SCT proposes a new primitive:
semantic rotation,
a building block for next-generation reasoning systems.
The philosophical warrant comes from Hofstadter and Sander: if analogical computation is constitutive of cognition, encoding relational skeletons once and retrieving them without recapitulating their origins, then a model that externalizes this compressed relational structure as queryable geometry provides the same amortized benefit to artificial agents that analogical cognition provides to biological ones.

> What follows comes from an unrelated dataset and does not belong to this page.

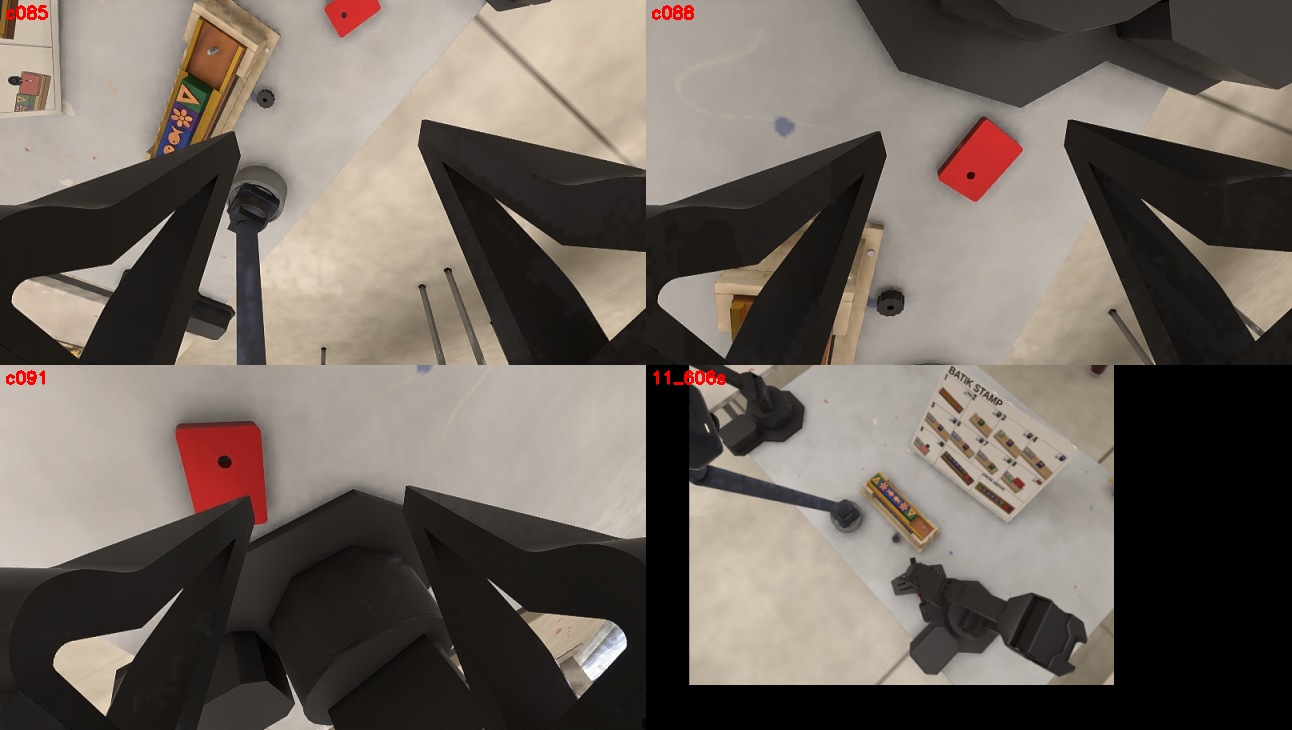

This is a hypothesis under test, not a claim. The v1.10 paper is a position paper; a companion empirical paper with training results is forthcoming.
This is not an attempt to emulate GPT-scale models.
It's an attempt to carve out a new, interpretable, geometric axis in meaning space.
SCT sits alongside, not against, LLMs,
the way Fourier transforms sit alongside differential equations.
/src reference implementation
/data training samples and generation scripts
/eval geometric and semantic evaluation tools
/models checkpoints (coming soon)
/paper v1.10 PDF
If you use or extend this work, please cite:
@software{hacobian_2026_sct,
author = {Hacobian, Joe},
title = {Strange Compass Transformers: Geometric Navigation in Semantic Embedding Space},
year = {2026},
version = {v1.10},
publisher = {Zenodo},
doi = {10.5281/zenodo.20758197},
url = {https://doi.org/10.5281/zenodo.20758197}
}This repository provides the reference implementation, training scripts, design notes, and evaluation tools for the version described in the SCT v1.10 paper.